A few teams expressed interest in St. Louis. He chose to sign with the Tampa Bay Lightning as he believed they were the most likely to give him playing time in the NHL. He made his debut with the team on October 6, 2000. He struggled at first, failing to score a goal in the first six weeks of the season and again found himself out of the lineup at times. Realizing that he was at a career crossroads, St. Louis abandoned the changes to his game that his NHL coaches had impressed on him, trusting his own instincts. He scored his first goal of the season on November 22, 2000, and finished the season playing in 78 games with 18 goals, 22 assists and 40 points – 34 of which came after December 1.

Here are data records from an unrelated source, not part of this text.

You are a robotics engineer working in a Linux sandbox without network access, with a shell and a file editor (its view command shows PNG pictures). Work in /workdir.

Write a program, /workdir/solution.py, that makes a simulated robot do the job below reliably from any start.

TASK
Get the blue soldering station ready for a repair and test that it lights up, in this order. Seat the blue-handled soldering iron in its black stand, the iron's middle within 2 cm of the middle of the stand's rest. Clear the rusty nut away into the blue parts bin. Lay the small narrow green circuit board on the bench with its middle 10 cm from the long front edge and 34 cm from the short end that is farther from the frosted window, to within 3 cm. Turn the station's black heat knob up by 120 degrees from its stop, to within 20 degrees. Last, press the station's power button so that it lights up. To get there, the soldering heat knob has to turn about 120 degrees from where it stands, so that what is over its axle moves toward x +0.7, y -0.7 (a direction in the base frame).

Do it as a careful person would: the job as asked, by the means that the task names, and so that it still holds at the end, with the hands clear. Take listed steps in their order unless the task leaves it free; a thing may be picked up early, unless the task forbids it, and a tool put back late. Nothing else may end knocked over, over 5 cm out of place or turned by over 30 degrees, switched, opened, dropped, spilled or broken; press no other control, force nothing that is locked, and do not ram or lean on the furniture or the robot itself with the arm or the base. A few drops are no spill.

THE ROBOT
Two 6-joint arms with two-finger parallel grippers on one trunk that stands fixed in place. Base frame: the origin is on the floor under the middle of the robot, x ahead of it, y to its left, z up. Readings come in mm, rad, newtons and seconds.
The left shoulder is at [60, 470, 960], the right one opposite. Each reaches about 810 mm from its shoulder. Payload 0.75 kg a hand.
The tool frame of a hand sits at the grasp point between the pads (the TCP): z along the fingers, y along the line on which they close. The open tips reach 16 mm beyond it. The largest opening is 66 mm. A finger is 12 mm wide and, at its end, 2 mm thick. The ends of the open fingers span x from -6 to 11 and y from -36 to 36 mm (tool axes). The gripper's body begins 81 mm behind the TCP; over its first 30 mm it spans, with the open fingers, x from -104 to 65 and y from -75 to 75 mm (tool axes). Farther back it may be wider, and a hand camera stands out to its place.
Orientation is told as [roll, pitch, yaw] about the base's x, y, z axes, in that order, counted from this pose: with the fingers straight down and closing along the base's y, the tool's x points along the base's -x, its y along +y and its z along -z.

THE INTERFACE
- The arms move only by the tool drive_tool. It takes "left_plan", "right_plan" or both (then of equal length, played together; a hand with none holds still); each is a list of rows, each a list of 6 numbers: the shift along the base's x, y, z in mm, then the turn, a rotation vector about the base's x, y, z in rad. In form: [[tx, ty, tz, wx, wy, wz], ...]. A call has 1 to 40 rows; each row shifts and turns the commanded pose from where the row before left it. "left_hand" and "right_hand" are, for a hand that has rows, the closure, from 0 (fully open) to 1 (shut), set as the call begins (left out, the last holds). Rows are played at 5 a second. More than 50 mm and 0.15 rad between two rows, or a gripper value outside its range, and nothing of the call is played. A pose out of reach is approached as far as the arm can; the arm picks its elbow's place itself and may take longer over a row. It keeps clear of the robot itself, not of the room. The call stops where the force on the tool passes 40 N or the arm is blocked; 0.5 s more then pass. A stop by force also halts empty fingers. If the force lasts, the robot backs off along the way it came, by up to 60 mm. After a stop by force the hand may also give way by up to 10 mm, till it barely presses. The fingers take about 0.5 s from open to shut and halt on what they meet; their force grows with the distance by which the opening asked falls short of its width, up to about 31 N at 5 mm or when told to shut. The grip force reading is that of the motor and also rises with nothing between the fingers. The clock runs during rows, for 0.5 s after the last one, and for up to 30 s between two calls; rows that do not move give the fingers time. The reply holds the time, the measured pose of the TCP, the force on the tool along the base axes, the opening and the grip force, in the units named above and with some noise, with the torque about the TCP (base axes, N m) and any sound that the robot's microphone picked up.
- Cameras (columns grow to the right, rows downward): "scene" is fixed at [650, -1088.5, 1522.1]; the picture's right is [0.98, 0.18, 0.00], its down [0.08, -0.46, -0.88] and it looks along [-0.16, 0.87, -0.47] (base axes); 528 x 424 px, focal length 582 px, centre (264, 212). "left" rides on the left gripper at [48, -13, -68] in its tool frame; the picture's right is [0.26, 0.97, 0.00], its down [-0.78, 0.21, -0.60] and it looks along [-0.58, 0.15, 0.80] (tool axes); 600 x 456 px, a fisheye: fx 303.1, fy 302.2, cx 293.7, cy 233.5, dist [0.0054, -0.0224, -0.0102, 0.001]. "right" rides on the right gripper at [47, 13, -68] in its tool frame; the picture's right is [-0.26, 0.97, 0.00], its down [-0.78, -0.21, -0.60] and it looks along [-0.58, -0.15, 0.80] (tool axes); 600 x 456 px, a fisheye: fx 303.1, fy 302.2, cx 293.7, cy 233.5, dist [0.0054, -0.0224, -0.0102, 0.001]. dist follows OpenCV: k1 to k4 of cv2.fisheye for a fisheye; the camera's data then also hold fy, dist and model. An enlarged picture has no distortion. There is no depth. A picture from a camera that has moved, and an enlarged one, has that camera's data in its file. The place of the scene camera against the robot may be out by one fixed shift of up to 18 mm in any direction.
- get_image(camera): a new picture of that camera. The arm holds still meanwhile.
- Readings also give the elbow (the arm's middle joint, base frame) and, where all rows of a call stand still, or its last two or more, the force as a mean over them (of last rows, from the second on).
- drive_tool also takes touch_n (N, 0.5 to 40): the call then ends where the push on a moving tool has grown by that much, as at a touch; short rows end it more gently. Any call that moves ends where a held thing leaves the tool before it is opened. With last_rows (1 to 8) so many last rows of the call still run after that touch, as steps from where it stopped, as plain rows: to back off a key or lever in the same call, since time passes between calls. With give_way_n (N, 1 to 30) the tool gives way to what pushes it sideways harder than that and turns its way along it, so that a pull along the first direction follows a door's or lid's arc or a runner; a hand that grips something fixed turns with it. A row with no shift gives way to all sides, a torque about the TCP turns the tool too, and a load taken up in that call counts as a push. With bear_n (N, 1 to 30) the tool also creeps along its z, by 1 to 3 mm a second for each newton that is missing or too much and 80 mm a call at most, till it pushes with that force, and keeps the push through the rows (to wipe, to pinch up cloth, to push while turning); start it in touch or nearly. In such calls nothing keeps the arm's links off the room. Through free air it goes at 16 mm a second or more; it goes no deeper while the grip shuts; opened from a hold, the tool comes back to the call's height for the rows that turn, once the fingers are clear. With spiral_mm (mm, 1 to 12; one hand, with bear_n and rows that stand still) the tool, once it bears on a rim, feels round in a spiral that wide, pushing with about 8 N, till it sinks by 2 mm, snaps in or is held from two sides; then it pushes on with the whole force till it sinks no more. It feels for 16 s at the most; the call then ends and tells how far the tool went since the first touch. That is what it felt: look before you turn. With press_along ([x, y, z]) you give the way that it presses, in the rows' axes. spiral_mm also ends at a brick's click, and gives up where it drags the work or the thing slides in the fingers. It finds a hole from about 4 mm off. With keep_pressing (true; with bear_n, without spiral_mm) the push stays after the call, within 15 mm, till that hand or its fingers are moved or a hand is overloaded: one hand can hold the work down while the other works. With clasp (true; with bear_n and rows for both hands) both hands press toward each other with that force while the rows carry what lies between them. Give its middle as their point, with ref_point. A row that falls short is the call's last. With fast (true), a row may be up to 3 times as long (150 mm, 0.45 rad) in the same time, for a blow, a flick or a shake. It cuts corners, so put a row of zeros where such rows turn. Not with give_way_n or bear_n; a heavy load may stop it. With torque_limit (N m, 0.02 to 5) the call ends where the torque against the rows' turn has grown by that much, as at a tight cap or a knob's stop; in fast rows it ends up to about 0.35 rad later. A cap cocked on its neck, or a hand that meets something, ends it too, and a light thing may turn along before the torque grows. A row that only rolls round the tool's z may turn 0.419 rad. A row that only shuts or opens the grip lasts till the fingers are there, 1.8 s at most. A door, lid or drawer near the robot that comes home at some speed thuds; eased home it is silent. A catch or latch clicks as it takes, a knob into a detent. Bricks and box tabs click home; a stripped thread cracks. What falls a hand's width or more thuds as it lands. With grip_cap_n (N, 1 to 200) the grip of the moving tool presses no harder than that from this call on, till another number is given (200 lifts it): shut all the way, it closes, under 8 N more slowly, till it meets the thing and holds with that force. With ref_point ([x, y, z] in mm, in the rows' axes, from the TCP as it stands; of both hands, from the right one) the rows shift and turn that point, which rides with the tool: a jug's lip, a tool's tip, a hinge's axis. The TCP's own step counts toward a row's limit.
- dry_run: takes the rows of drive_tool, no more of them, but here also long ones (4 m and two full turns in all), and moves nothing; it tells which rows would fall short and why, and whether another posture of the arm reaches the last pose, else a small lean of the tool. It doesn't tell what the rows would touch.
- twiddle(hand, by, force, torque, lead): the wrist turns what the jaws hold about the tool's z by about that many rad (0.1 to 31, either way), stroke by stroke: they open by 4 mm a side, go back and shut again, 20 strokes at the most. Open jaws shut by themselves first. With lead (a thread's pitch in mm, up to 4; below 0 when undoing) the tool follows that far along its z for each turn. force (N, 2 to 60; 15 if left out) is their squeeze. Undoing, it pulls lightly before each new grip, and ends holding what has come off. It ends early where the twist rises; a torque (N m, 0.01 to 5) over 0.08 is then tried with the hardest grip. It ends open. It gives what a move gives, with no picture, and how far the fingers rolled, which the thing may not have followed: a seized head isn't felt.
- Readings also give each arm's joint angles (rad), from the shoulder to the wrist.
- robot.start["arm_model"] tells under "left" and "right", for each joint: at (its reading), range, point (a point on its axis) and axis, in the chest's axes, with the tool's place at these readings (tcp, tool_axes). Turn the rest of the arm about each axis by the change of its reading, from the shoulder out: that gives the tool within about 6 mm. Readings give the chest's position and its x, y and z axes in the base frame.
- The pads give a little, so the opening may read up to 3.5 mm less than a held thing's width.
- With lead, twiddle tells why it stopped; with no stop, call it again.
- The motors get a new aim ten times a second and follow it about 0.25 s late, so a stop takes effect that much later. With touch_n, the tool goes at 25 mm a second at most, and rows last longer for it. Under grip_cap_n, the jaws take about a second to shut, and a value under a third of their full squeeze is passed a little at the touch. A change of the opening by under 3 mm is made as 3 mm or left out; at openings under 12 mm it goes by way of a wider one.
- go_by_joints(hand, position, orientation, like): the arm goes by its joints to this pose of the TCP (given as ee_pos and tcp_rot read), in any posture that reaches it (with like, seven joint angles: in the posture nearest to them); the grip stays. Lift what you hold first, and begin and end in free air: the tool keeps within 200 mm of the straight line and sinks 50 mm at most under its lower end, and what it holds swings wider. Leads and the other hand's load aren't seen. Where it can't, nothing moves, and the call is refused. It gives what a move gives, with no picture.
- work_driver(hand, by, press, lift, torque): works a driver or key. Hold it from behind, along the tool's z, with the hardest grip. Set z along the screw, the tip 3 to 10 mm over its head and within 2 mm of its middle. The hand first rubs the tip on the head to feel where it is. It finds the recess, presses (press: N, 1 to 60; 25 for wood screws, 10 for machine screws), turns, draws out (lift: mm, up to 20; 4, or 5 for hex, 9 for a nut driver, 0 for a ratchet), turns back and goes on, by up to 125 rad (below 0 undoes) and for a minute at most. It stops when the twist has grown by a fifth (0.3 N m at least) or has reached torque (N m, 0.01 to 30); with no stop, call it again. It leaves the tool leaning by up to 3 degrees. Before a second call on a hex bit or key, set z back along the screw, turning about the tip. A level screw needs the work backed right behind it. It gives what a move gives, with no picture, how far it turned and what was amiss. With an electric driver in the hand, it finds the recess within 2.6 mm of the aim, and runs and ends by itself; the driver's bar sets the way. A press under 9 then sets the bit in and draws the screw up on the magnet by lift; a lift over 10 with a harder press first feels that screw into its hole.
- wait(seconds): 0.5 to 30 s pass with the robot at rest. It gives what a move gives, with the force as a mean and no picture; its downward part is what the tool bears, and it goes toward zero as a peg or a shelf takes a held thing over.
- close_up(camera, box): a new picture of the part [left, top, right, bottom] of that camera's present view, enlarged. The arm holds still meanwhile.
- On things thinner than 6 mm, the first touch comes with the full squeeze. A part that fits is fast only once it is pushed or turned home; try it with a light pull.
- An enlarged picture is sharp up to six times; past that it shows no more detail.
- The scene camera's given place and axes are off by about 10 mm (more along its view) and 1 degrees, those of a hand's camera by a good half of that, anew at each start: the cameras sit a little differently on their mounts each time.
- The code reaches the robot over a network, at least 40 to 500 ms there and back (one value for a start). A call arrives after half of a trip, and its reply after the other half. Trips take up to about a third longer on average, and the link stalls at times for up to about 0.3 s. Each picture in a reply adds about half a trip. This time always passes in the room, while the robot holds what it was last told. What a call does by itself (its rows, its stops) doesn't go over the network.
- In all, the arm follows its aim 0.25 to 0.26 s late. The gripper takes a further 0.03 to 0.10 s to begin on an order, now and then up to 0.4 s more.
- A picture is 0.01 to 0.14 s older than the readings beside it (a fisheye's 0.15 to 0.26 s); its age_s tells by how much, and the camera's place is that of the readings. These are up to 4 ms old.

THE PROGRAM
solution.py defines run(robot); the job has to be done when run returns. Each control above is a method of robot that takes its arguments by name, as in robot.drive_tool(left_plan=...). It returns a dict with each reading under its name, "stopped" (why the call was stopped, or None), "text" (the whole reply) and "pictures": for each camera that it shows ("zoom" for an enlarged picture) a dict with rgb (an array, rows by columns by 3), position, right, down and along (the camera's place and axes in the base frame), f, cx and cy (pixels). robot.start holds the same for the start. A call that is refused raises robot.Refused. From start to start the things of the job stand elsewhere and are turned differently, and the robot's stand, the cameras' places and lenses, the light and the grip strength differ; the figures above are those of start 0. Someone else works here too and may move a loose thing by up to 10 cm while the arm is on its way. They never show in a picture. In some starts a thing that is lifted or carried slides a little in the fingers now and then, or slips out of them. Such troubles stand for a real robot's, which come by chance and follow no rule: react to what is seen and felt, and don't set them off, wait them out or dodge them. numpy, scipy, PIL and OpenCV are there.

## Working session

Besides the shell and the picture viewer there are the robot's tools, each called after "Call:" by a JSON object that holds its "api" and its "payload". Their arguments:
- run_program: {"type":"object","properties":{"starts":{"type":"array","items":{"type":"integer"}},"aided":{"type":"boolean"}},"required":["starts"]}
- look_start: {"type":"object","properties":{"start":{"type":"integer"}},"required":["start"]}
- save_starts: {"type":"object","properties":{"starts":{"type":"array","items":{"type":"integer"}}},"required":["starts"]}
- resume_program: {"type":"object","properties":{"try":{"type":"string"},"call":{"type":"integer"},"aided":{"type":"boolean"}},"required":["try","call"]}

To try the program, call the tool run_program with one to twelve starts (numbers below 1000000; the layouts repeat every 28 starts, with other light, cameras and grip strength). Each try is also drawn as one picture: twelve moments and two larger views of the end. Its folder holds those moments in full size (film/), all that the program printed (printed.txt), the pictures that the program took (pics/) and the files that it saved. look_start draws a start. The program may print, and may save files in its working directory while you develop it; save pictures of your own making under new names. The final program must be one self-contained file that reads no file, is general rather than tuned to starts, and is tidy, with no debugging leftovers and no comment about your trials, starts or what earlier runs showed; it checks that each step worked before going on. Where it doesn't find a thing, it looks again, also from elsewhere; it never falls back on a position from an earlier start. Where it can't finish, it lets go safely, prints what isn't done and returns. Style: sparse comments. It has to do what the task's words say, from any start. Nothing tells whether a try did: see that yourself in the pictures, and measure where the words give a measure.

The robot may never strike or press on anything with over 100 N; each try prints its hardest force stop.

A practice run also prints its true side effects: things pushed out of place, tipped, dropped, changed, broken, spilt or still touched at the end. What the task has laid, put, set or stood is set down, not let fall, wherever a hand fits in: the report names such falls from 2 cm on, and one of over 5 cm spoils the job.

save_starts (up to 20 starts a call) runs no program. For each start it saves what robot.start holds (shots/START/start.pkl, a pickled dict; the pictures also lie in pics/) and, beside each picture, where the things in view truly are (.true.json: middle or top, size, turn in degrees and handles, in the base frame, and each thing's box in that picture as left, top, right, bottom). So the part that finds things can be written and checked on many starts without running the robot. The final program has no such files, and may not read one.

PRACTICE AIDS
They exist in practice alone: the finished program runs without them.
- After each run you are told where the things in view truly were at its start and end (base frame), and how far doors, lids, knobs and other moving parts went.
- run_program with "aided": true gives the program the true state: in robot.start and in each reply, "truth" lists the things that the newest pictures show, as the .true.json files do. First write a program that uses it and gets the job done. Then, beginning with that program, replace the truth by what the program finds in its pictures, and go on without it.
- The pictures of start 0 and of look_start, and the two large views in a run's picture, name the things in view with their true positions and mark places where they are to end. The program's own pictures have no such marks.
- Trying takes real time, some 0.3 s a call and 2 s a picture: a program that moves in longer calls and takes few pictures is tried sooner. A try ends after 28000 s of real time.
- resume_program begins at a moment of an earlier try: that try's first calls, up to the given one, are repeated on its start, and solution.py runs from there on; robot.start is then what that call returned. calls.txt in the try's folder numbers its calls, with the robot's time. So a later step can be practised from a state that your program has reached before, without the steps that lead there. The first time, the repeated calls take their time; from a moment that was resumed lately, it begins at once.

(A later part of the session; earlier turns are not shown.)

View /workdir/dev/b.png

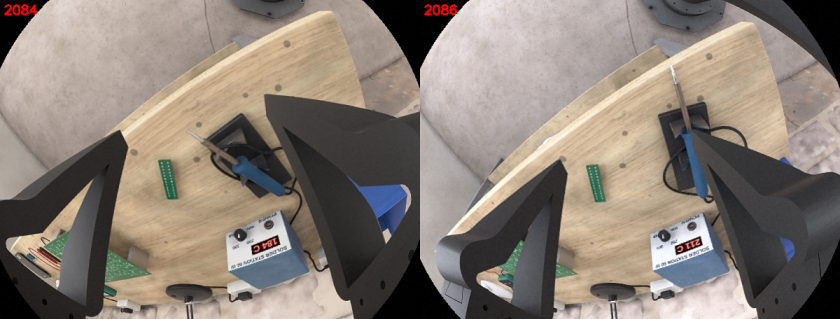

While leading the team with 16 goals midway through the 2001–02 season, St. Louis suffered a broken leg following an awkward check by Josef Melichar of the Pittsburgh Penguins on January 23, 2002. Consequently, he appeared in only 53 of Tampa Bay's 82 games, finishing with 35 points.
He had a breakout season in 2002–03, finishing fourth in team scoring with 70 points and tying Vincent Lecavalier for the team lead with 33 goals along with 37 assists. He led the team in plus-minus at +10 and appeared in his first NHL All-Star Game. St. Louis won the puck control relay event and finished second in the fastest skater events of the 2003 All-Star Game's skills competition. He scored his first career hat-trick on January 30, 2003, in a game against the Carolina Hurricanes. In the 2003 playoffs, Tampa Bay won its first playoff series in franchise history when they eliminated the Washington Capitals. Three of St. Louis' seven goals were game-winners, including the overtime goal in the sixth game that won the series against the sixth-seeded Capitals before falling in five games in the second round to the second-seeded New Jersey Devils. He led the team with 12 points (seven goals, five assists) in all 11 playoff games.

St. Louis exceeded his previous season in 2003–04, capturing the Art Ross Trophy as the NHL's leading scorer with 94 points (38 goals, 56 assists). His plus-minus of +38 led the league. He scored his 100th career goal on February 17, 2004, against the Philadelphia Flyers. He led the 2004 playoffs with 15 assists and finished with 24 playoff points in 23 games. He led the Lightning to the Stanley Cup Final against St. Louis' former team, the Calgary Flames, against whom he scored the overtime winning goal on Miikka Kiprusoff in game six to force a deciding seventh game of the series. The Lightning won the game 2–1 to secure the franchise's first Stanley Cup. St. Louis won several postseason awards: He was named a first team All-Star and voted recipient of the Lester B. Pearson Award as the NHL's most valuable player as selected by the players. He also won the Hart Memorial Trophy as the NHL's most valuable player. St. Louis was only the eighth player in NHL history to win the Art Ross and Hart Trophies and the Stanley Cup in the same season, and the first to do so since Wayne Gretzky in 1986–87. As of 2026, he also remains the most recent player to both win the Hart Trophy and advance to (or win) the Stanley Cup Final in the same season.

While the 2004–05 NHL season was ultimately cancelled by a labour dispute, St. Louis spent it playing in Europe. He signed a contract with HC Lausanne of Switzerland's National League A. He scored 25 points in 23 games. When the NHL resumed in 2005–06, St. Louis signed a six-year contract extension with the Lightning worth US$31.5 million. He finished with his third 30-goal season, but scored only 61 points on the campaign.

The 2006–07 season was St. Louis' greatest offensive year as he topped the 100-point plateau for the first time. He finished with career highs in goals, (43), and points, (102). He played in his 500th career game on February 9, 2007, against the New York Rangers and after becoming the first Lightning player to appear in three All-Star Games, became the first to score a goal in the mid-season event. He was named to the second All-Star team following the season. An injury to Tim Taylor resulted in St. Louis being named an alternate captain in 2007–08. St. Louis made his fourth All-Star Game appearance in 2007–08 amidst an 83-point campaign. He scored his 500th career point with a goal against the Buffalo Sabres on March 19, 2008. Leading the Lightning with 30 goals, 50 assists and 80 points in 2008–09, St. Louis earned his fifth All-Star appearance.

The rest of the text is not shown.